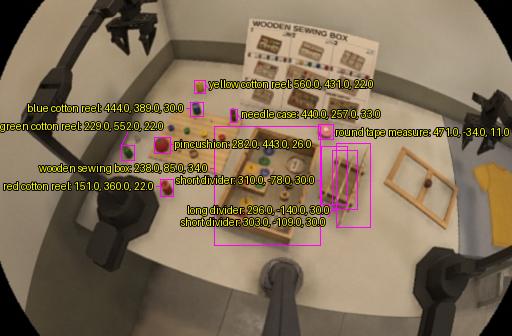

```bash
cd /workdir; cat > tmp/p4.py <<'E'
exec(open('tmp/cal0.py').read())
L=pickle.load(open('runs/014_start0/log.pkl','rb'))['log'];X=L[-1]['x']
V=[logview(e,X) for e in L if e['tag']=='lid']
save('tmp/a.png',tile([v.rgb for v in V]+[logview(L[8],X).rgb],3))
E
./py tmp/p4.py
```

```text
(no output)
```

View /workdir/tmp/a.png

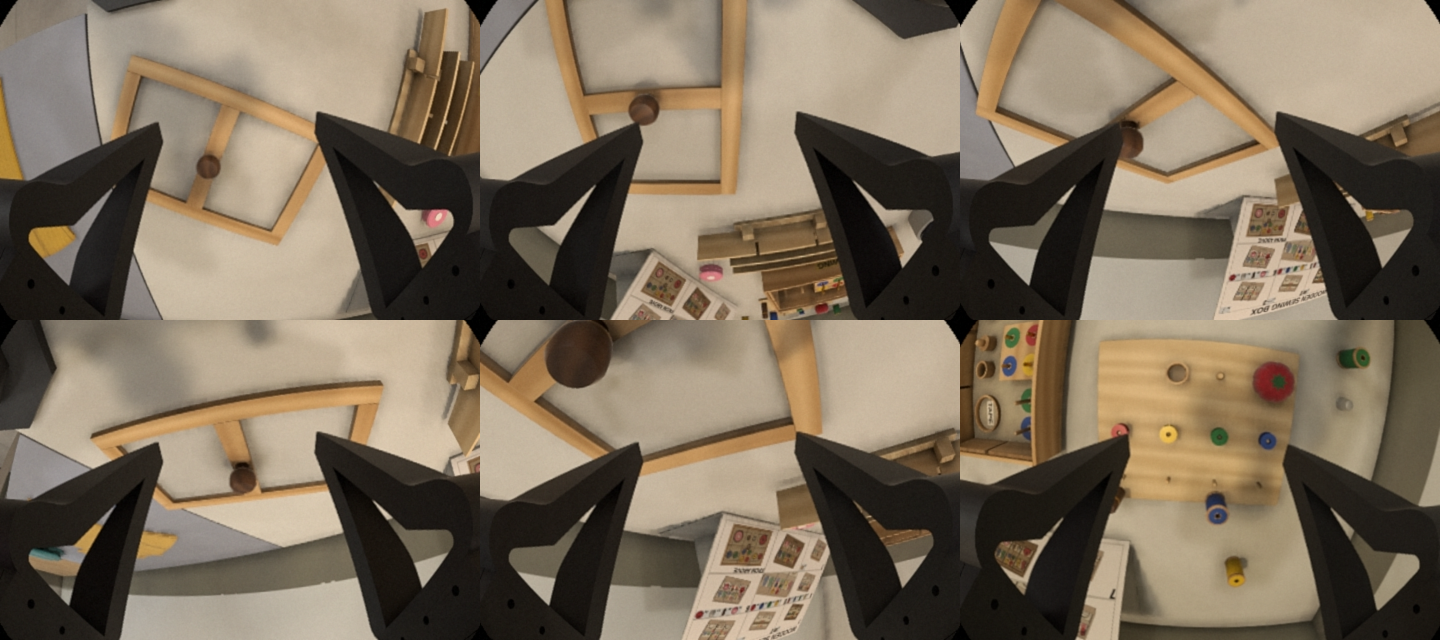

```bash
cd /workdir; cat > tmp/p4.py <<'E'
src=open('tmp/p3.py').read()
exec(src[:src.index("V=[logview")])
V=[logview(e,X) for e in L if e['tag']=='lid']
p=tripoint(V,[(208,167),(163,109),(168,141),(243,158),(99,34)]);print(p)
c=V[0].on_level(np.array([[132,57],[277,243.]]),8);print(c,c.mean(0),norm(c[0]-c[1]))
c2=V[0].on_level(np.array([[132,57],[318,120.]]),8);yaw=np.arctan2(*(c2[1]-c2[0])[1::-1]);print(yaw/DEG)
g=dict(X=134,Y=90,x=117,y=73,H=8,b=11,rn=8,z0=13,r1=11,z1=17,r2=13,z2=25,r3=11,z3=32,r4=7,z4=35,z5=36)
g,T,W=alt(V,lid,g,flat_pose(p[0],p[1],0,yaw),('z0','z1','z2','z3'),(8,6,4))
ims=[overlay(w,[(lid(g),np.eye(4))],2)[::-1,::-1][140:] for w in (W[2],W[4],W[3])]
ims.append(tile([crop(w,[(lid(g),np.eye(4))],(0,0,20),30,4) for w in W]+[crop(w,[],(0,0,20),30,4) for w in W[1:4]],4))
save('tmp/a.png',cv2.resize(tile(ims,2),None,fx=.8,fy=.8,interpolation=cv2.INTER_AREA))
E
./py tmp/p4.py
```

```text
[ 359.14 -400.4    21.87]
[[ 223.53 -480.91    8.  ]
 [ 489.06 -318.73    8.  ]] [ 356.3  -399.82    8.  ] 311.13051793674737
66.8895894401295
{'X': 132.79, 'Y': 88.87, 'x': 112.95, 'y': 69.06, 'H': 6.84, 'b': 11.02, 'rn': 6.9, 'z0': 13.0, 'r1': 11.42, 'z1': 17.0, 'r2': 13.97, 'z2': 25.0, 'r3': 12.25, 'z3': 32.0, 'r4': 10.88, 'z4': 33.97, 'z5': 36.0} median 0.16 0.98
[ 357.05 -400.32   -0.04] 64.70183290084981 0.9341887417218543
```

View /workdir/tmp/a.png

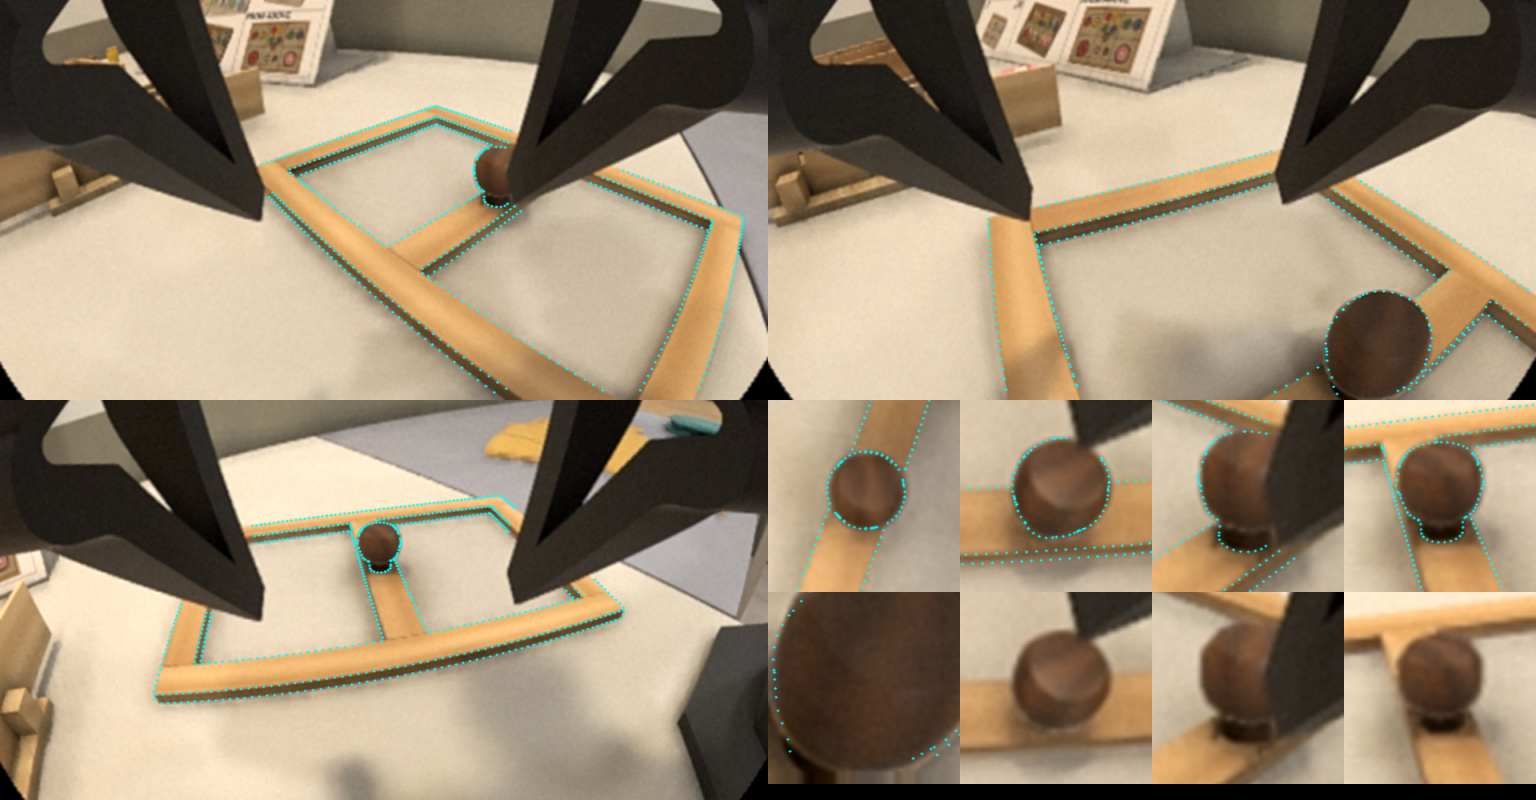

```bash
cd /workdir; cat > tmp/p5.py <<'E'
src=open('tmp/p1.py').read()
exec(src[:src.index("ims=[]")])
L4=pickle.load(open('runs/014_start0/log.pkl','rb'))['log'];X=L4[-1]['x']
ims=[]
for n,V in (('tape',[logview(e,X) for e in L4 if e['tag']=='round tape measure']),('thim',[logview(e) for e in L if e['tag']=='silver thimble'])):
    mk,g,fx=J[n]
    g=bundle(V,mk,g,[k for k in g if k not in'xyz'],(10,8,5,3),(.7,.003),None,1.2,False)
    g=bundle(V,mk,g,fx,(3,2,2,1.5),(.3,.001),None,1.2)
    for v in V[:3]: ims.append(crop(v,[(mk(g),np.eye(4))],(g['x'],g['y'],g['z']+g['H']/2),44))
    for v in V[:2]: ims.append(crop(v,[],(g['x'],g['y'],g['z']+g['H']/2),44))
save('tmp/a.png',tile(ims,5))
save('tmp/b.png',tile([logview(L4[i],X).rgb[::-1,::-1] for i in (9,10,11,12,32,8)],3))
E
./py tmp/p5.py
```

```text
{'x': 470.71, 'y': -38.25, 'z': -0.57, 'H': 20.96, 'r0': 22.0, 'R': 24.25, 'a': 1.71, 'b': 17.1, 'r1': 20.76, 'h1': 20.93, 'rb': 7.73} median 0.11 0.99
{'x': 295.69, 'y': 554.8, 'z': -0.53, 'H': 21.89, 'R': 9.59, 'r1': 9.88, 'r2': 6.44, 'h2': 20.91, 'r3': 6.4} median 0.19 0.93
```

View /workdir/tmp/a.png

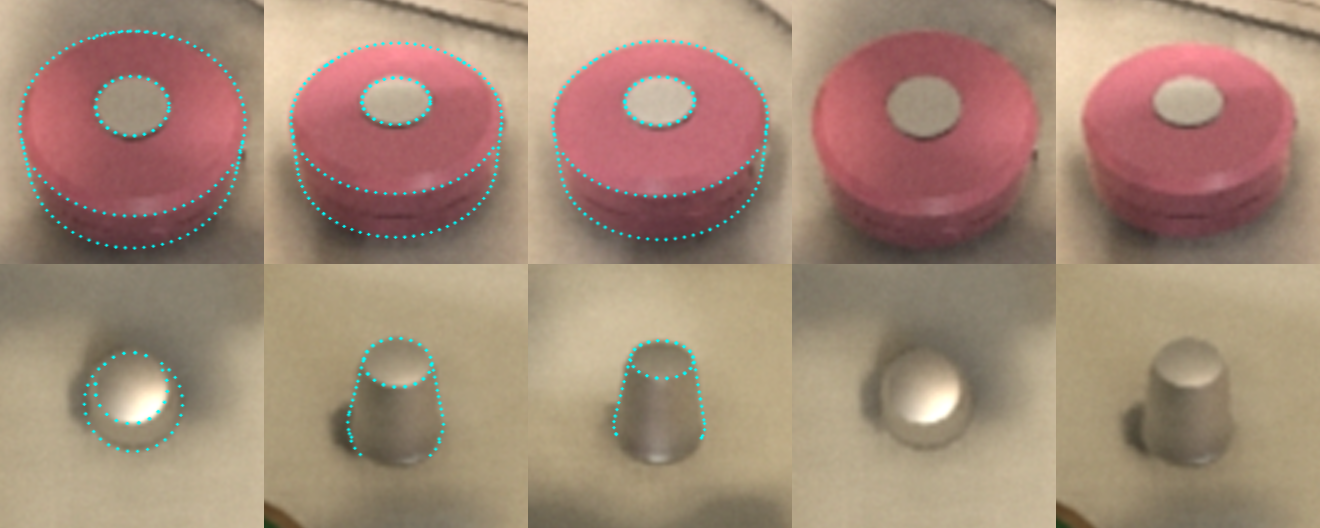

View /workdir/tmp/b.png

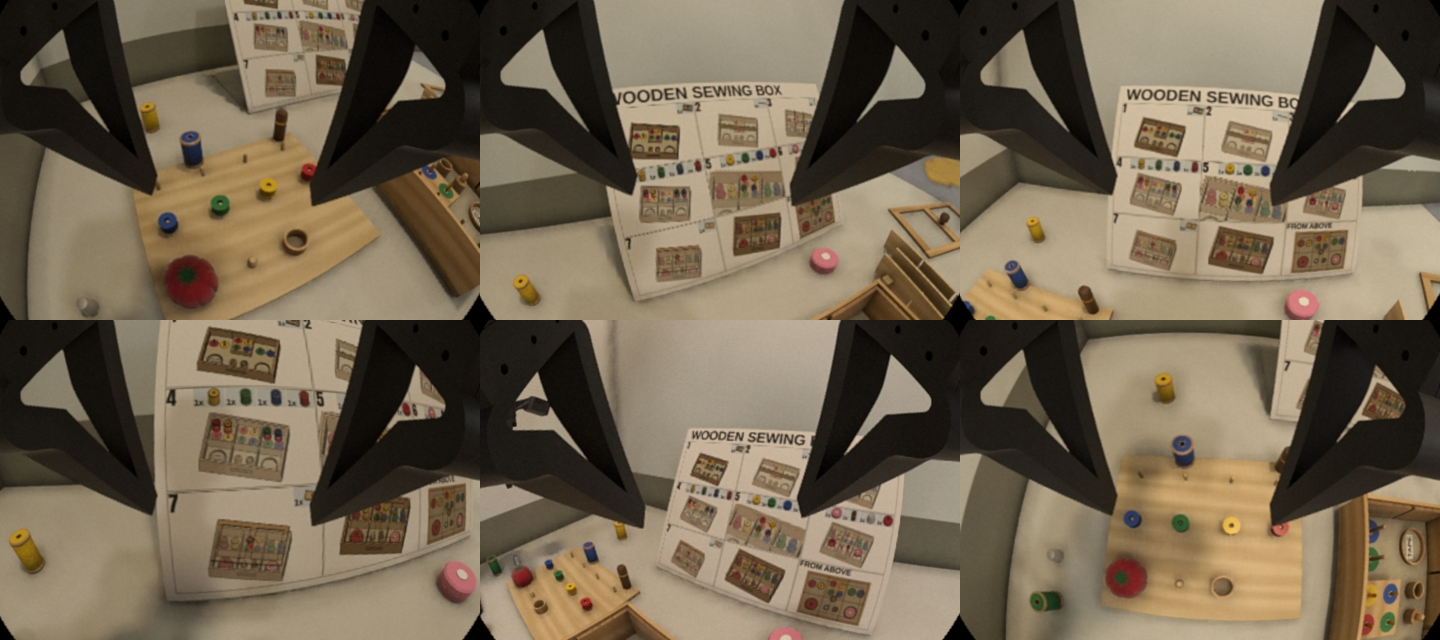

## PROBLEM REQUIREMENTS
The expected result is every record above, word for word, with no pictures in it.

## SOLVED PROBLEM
```bash
cd /workdir; cat > tmp/p4.py <<'E'
exec(open('tmp/cal0.py').read())
L=pickle.load(open('runs/014_start0/log.pkl','rb'))['log'];X=L[-1]['x']
V=[logview(e,X) for e in L if e['tag']=='lid']
save('tmp/a.png',tile([v.rgb for v in V]+[logview(L[8],X).rgb],3))
E
./py tmp/p4.py
```

```text
(no output)
```

View /workdir/tmp/a.png


```bash
cd /workdir; cat > tmp/p4.py <<'E'
src=open('tmp/p3.py').read()
exec(src[:src.index("V=[logview")])
V=[logview(e,X) for e in L if e['tag']=='lid']
p=tripoint(V,[(208,167),(163,109),(168,141),(243,158),(99,34)]);print(p)
c=V[0].on_level(np.array([[132,57],[277,243.]]),8);print(c,c.mean(0),norm(c[0]-c[1]))
c2=V[0].on_level(np.array([[132,57],[318,120.]]),8);yaw=np.arctan2(*(c2[1]-c2[0])[1::-1]);print(yaw/DEG)
g=dict(X=134,Y=90,x=117,y=73,H=8,b=11,rn=8,z0=13,r1=11,z1=17,r2=13,z2=25,r3=11,z3=32,r4=7,z4=35,z5=36)
g,T,W=alt(V,lid,g,flat_pose(p[0],p[1],0,yaw),('z0','z1','z2','z3'),(8,6,4))
ims=[overlay(w,[(lid(g),np.eye(4))],2)[::-1,::-1][140:] for w in (W[2],W[4],W[3])]
ims.append(tile([crop(w,[(lid(g),np.eye(4))],(0,0,20),30,4) for w in W]+[crop(w,[],(0,0,20),30,4) for w in W[1:4]],4))
save('tmp/a.png',cv2.resize(tile(ims,2),None,fx=.8,fy=.8,interpolation=cv2.INTER_AREA))
E
./py tmp/p4.py
```

```text
[ 359.14 -400.4    21.87]
[[ 223.53 -480.91    8.  ]
 [ 489.06 -318.73    8.  ]] [ 356.3  -399.82    8.  ] 311.13051793674737
66.8895894401295
{'X': 132.79, 'Y': 88.87, 'x': 112.95, 'y': 69.06, 'H': 6.84, 'b': 11.02, 'rn': 6.9, 'z0': 13.0, 'r1': 11.42, 'z1': 17.0, 'r2': 13.97, 'z2': 25.0, 'r3': 12.25, 'z3': 32.0, 'r4': 10.88, 'z4': 33.97, 'z5': 36.0} median 0.16 0.98
[ 357.05 -400.32   -0.04] 64.70183290084981 0.9341887417218543
```

View /workdir/tmp/a.png


```bash
cd /workdir; cat > tmp/p5.py <<'E'
src=open('tmp/p1.py').read()
exec(src[:src.index("ims=[]")])
L4=pickle.load(open('runs/014_start0/log.pkl','rb'))['log'];X=L4[-1]['x']
ims=[]
for n,V in (('tape',[logview(e,X) for e in L4 if e['tag']=='round tape measure']),('thim',[logview(e) for e in L if e['tag']=='silver thimble'])):
    mk,g,fx=J[n]
    g=bundle(V,mk,g,[k for k in g if k not in'xyz'],(10,8,5,3),(.7,.003),None,1.2,False)
    g=bundle(V,mk,g,fx,(3,2,2,1.5),(.3,.001),None,1.2)
    for v in V[:3]: ims.append(crop(v,[(mk(g),np.eye(4))],(g['x'],g['y'],g['z']+g['H']/2),44))
    for v in V[:2]: ims.append(crop(v,[],(g['x'],g['y'],g['z']+g['H']/2),44))
save('tmp/a.png',tile(ims,5))
save('tmp/b.png',tile([logview(L4[i],X).rgb[::-1,::-1] for i in (9,10,11,12,32,8)],3))
E
./py tmp/p5.py
```

```text
{'x': 470.71, 'y': -38.25, 'z': -0.57, 'H': 20.96, 'r0': 22.0, 'R': 24.25, 'a': 1.71, 'b': 17.1, 'r1': 20.76, 'h1': 20.93, 'rb': 7.73} median 0.11 0.99
{'x': 295.69, 'y': 554.8, 'z': -0.53, 'H': 21.89, 'R': 9.59, 'r1': 9.88, 'r2': 6.44, 'h2': 20.91, 'r3': 6.4} median 0.19 0.93
```

View /workdir/tmp/a.png


View /workdir/tmp/b.png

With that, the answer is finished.